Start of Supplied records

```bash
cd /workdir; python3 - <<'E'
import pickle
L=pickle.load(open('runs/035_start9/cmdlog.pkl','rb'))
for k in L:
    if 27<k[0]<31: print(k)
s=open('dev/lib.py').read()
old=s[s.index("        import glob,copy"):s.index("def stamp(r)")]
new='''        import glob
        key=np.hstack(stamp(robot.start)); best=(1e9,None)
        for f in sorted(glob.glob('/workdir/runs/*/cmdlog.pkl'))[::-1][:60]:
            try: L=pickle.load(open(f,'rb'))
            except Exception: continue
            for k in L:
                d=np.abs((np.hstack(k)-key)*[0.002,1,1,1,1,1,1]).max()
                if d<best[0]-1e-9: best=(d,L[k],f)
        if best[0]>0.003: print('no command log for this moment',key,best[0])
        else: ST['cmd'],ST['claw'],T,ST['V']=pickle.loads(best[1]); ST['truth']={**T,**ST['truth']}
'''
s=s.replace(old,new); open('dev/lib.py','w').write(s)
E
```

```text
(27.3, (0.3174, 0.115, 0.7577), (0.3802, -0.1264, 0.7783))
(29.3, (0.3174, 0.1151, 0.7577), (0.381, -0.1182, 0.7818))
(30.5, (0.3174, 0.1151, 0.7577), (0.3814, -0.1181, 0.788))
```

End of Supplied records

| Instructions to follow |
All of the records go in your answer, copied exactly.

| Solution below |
```bash
cd /workdir; python3 - <<'E'
import pickle
L=pickle.load(open('runs/035_start9/cmdlog.pkl','rb'))
for k in L:
    if 27<k[0]<31: print(k)
s=open('dev/lib.py').read()
old=s[s.index("        import glob,copy"):s.index("def stamp(r)")]
new='''        import glob
        key=np.hstack(stamp(robot.start)); best=(1e9,None)
        for f in sorted(glob.glob('/workdir/runs/*/cmdlog.pkl'))[::-1][:60]:
            try: L=pickle.load(open(f,'rb'))
            except Exception: continue
            for k in L:
                d=np.abs((np.hstack(k)-key)*[0.002,1,1,1,1,1,1]).max()
                if d<best[0]-1e-9: best=(d,L[k],f)
        if best[0]>0.003: print('no command log for this moment',key,best[0])
        else: ST['cmd'],ST['claw'],T,ST['V']=pickle.loads(best[1]); ST['truth']={**T,**ST['truth']}
'''
s=s.replace(old,new); open('dev/lib.py','w').write(s)
E
```

```text
(27.3, (0.3174, 0.115, 0.7577), (0.3802, -0.1264, 0.7783))
(29.3, (0.3174, 0.1151, 0.7577), (0.381, -0.1182, 0.7818))
(30.5, (0.3174, 0.1151, 0.7577), (0.3814, -0.1181, 0.788))
```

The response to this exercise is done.